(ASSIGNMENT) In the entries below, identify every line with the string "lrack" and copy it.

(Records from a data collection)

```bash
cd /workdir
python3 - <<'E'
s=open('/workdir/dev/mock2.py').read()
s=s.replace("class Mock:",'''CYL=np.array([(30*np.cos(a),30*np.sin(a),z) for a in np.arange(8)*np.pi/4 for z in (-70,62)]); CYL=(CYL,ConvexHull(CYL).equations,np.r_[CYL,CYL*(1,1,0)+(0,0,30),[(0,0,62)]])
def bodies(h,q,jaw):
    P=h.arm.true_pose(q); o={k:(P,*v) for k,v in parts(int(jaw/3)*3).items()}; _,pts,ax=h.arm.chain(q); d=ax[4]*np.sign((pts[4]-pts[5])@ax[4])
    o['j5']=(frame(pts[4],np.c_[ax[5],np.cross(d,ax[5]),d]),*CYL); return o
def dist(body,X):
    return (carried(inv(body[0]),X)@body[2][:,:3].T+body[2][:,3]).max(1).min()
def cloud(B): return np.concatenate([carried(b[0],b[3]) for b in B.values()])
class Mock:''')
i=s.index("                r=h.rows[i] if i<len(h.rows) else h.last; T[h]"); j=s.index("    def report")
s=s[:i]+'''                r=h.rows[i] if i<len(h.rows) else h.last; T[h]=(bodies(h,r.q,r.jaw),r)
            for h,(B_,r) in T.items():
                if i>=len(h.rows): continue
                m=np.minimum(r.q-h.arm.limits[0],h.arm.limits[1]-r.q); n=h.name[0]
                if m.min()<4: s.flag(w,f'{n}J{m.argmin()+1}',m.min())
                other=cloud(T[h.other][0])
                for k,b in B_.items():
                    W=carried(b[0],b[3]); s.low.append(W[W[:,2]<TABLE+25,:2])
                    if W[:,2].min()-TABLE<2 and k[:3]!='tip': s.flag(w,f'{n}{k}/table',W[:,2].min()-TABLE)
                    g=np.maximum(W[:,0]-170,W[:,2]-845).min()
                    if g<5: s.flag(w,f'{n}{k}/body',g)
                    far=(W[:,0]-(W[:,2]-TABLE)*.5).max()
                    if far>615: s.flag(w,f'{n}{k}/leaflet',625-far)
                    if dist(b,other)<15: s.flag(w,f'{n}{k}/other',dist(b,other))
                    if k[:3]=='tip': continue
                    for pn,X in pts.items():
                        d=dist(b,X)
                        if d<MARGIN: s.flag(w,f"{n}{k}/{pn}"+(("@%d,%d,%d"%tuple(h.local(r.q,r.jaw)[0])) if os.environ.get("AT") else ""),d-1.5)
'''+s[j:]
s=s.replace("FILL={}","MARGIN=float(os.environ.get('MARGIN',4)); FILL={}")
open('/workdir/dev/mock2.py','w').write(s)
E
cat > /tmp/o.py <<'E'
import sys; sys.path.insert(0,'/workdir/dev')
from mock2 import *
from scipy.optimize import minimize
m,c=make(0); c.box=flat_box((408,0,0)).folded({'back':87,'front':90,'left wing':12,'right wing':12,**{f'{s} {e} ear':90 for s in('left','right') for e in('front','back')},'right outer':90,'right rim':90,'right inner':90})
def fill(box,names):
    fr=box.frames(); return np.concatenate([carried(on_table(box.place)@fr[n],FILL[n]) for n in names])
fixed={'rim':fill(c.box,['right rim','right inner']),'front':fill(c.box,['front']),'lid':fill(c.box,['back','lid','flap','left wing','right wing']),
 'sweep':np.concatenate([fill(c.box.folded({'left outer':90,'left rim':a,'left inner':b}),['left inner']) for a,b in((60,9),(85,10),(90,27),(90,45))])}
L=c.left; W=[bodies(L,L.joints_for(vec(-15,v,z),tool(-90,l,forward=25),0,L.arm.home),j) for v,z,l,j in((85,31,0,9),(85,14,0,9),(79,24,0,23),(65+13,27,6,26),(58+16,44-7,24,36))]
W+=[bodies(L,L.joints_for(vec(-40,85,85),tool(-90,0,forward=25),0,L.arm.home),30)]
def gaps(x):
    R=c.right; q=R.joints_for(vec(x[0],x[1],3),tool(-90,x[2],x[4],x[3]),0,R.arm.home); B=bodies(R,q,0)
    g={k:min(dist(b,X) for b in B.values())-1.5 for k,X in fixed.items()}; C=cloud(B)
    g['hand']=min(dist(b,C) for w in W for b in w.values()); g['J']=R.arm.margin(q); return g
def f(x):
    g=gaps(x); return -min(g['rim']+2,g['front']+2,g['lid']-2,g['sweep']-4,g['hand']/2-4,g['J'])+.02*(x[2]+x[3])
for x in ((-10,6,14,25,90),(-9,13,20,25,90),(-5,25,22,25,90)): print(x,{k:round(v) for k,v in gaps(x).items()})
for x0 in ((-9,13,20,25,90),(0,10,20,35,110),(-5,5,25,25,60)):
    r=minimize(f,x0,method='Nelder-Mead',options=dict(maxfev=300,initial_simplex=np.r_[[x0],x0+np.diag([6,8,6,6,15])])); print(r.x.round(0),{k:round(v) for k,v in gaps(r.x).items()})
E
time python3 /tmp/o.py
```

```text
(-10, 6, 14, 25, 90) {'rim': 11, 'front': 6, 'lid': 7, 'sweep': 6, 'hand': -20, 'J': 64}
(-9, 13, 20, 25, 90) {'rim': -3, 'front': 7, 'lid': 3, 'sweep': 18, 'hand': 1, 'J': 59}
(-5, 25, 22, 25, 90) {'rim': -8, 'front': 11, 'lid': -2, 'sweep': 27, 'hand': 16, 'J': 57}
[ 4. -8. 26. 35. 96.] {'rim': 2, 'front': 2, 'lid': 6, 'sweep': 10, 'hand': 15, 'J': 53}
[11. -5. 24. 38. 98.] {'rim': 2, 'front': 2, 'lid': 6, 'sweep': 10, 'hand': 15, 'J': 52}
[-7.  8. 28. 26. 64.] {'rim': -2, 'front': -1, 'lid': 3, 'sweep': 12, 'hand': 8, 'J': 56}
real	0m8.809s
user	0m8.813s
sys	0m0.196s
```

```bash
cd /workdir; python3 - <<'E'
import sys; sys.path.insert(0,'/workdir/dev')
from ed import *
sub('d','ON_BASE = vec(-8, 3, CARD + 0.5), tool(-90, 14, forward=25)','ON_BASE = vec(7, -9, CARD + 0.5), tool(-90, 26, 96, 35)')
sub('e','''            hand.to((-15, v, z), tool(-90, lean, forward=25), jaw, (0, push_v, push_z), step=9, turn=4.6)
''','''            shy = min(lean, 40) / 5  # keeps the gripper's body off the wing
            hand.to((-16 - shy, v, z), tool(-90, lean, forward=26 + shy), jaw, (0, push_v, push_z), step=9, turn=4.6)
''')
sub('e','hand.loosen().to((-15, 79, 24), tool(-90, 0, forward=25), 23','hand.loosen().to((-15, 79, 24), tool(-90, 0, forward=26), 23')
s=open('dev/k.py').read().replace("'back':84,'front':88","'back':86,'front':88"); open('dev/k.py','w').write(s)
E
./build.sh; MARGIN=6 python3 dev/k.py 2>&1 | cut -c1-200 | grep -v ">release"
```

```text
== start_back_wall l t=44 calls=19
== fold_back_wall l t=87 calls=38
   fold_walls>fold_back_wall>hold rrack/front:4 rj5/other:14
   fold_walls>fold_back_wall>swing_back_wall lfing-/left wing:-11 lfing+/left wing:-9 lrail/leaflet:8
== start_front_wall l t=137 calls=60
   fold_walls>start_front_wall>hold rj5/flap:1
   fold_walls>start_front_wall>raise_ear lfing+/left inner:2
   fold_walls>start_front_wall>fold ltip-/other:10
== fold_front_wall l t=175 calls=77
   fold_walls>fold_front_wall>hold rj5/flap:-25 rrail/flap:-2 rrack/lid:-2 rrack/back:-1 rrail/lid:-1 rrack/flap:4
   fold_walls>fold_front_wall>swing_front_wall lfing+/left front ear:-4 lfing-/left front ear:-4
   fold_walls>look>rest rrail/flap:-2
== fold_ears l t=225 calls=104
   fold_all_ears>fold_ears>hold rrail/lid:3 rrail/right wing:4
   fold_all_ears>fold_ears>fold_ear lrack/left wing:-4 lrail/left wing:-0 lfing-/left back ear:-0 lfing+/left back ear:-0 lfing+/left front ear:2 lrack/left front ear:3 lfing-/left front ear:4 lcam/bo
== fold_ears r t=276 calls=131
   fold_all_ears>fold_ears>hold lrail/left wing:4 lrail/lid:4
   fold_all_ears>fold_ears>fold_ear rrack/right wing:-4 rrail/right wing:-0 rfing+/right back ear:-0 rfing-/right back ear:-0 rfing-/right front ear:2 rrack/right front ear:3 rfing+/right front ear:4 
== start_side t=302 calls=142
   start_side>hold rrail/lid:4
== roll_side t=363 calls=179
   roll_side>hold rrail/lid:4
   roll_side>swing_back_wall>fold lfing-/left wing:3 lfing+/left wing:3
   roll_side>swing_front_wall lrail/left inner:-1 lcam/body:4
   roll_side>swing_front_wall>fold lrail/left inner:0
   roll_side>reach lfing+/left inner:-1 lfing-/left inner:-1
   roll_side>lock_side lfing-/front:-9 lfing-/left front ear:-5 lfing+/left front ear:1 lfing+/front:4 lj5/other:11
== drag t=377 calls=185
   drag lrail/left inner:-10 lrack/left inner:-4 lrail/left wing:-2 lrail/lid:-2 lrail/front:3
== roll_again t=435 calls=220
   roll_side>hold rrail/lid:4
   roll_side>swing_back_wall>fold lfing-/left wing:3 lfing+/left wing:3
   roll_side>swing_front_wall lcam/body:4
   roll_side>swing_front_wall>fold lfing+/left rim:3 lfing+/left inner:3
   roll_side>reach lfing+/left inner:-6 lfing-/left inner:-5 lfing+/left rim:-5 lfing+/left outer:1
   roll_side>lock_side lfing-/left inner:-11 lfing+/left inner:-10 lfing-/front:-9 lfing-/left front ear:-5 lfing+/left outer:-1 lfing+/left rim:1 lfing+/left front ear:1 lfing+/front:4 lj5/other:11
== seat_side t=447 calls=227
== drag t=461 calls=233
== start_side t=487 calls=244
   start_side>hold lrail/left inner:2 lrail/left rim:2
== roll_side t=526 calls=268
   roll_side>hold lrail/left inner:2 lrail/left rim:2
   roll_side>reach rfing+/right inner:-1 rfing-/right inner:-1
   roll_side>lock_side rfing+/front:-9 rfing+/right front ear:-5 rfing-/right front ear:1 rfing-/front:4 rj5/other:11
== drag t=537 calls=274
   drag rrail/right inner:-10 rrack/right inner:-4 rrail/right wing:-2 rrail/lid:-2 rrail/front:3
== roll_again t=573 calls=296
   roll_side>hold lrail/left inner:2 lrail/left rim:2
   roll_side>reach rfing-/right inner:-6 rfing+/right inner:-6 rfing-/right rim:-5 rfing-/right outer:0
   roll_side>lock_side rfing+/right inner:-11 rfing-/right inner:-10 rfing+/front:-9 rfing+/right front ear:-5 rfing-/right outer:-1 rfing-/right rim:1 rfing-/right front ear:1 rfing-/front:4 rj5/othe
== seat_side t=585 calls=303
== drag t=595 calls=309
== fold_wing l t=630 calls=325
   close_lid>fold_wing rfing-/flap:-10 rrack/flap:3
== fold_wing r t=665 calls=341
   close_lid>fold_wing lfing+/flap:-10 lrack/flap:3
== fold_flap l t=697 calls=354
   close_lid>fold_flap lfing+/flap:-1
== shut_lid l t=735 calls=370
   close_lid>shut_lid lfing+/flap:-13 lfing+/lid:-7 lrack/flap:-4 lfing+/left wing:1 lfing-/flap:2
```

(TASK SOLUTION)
   fold_all_ears>fold_ears>fold_ear lrack/left wing:-4 lrail/left wing:-0 lfing-/left back ear:-0 lfing+/left back ear:-0 lfing+/left front ear:2 lrack/left front ear:3 lfing-/left front ear:4 lcam/bo
   drag lrail/left inner:-10 lrack/left inner:-4 lrail/left wing:-2 lrail/lid:-2 lrail/front:3
   close_lid>fold_wing lfing+/flap:-10 lrack/flap:3
   close_lid>shut_lid lfing+/flap:-13 lfing+/lid:-7 lrack/flap:-4 lfing+/left wing:1 lfing-/flap:2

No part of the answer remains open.